I’m really starting to tread into dangerous worry waters, wondering why this prim and trim girl is making a mess of my wedding. It’s a darn shame Melissa’s not as put together when it comes to planning a wedding as she is when choosing her outfits and accessories.
I won’t lie—part of me really wonders if I have a fitting appointment at all tomorrow. I’ll show up, as Melissa “planned,” and then the boutique will say, “Sorry, Miss Linley, but we just don’t have you on the books.” However! As yoga suggests, and as Conner vociferously insists, I need to relax and let others help me. That’s what I’m—er, my parents are paying Melissa for, after all.
“Claire?” Melissa says, finally setting down her cell phone. “Sorry. My boyfriend’s parents.” She rolls her eyes. “Love them so much—they’re really amazing people—but sometimes they don’t understand meetings. I have my own business now.” She flashes a smile. “It’s like, all the time, ‘Oh, don’t mean to interrupt but this is urgent.’” She snickers, and I stare back, willing myself to grin.

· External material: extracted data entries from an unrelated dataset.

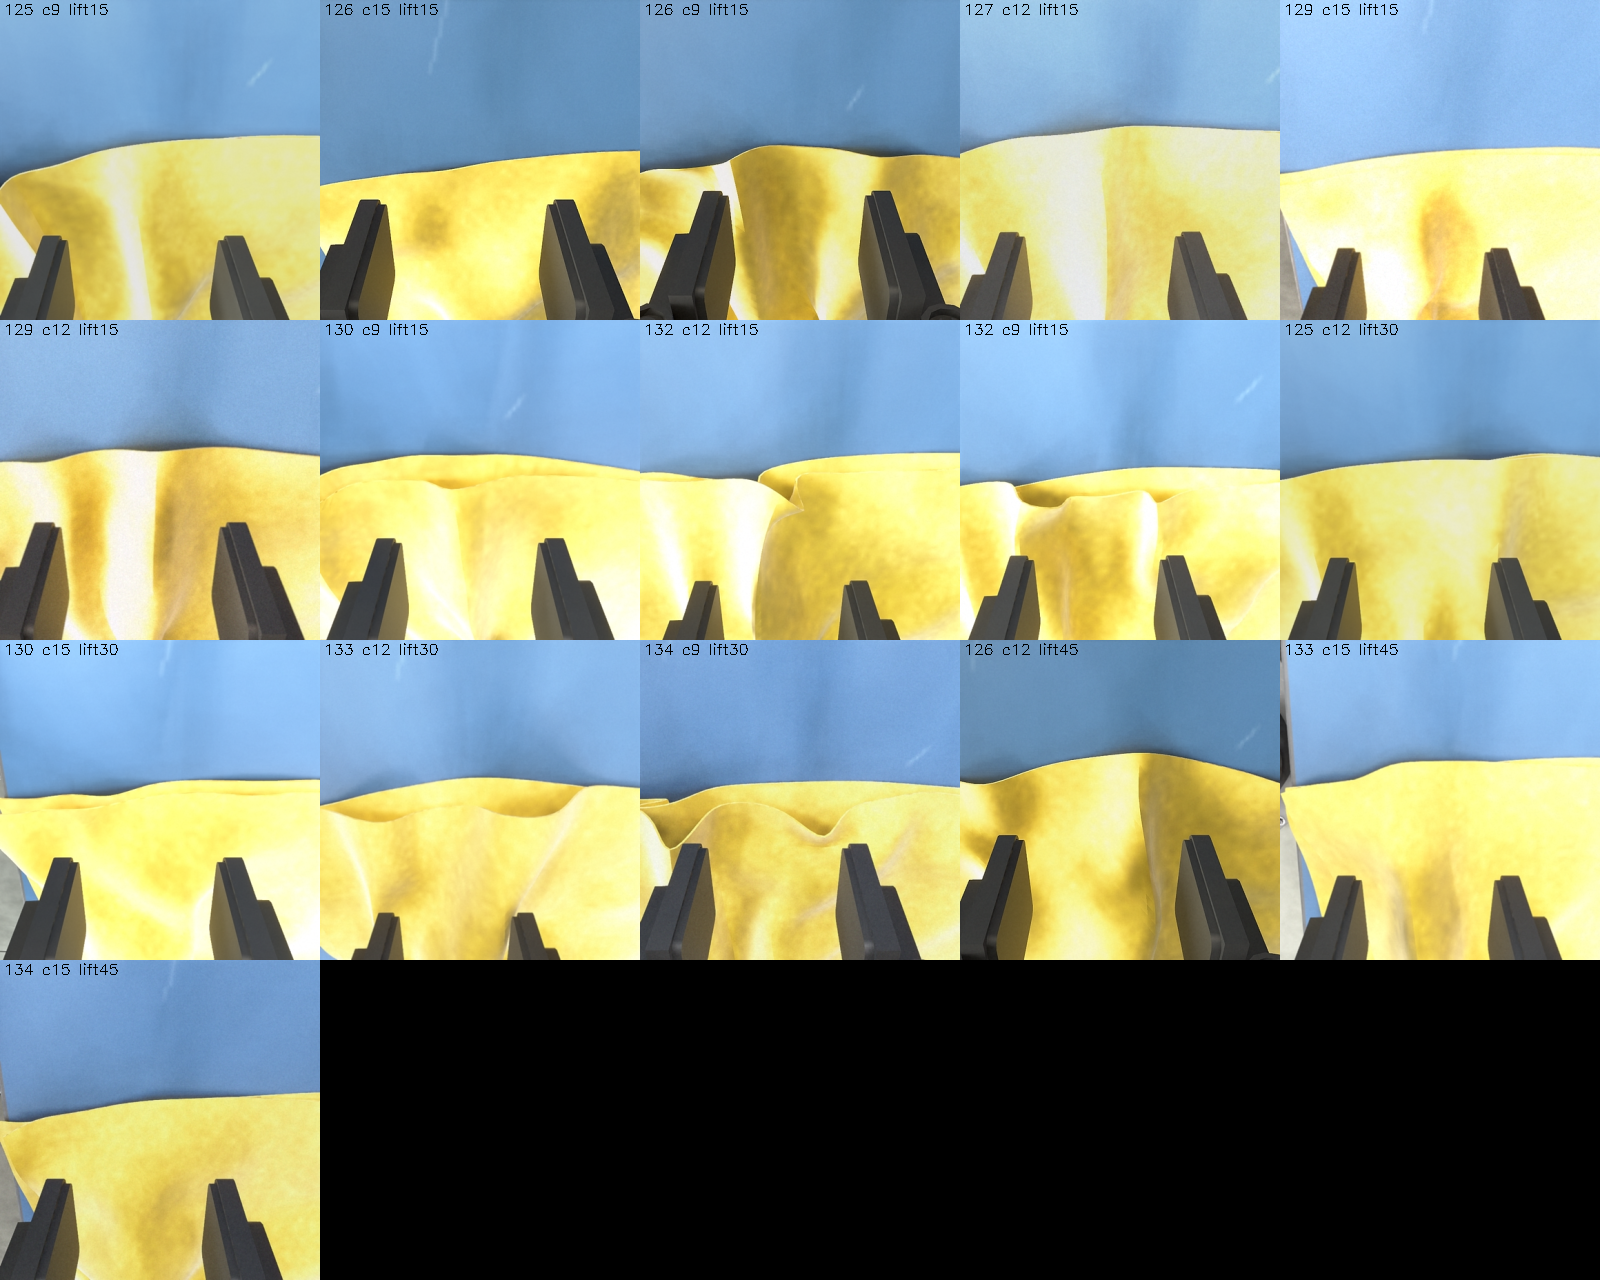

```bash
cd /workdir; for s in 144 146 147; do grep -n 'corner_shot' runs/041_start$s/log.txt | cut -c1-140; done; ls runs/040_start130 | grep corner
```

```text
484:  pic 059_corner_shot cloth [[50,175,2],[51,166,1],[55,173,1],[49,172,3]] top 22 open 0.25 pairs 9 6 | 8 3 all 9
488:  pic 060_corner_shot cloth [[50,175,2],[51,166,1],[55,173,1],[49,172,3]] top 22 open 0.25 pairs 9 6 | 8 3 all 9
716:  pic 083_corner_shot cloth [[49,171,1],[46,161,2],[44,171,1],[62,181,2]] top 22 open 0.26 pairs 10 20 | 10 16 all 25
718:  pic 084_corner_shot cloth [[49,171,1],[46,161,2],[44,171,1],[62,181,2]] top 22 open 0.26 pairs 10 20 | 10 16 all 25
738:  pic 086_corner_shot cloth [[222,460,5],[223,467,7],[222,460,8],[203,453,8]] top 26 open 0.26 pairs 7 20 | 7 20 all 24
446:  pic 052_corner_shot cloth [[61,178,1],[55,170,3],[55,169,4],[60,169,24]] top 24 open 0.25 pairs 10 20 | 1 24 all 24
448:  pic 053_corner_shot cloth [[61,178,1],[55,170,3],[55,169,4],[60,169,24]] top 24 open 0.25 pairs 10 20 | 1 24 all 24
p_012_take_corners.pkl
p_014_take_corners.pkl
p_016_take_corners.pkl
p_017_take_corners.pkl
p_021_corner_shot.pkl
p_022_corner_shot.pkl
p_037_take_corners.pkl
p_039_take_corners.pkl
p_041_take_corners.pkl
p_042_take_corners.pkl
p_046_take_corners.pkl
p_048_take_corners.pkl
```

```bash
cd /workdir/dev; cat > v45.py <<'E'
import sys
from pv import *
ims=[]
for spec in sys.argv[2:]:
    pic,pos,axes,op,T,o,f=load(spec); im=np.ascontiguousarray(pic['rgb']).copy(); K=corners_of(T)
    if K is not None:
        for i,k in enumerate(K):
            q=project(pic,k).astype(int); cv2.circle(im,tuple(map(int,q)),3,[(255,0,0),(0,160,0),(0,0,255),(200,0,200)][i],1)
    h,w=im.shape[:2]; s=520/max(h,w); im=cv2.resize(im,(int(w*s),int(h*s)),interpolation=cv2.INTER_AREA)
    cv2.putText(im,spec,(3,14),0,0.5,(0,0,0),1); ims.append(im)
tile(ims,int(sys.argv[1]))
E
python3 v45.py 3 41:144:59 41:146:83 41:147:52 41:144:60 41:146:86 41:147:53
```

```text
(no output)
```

“Anyway,” Melissa says, waving about her hands. “Okay. I’m all yours right now. So.”
“So…” I raise my eyebrows, trying to still be nice and polite, but also trying to hint at my frustration. It’s not like I have all day here.
“Oh!” Melissa yelps. “Right! What’s next?” She pushes forward a pink file that has an intricate floral pattern scrawled across it. “We need to polish up your timeline.”
“Timeline?” I ask, puzzled.
“Yeah. You know. When you arrive, when you enter the reception, family portraits, bride and groom shots, cake cutting, first dance, exit. All that stuff.”
“Aww,” I say, perking up at the prospect of actually getting down to some real work.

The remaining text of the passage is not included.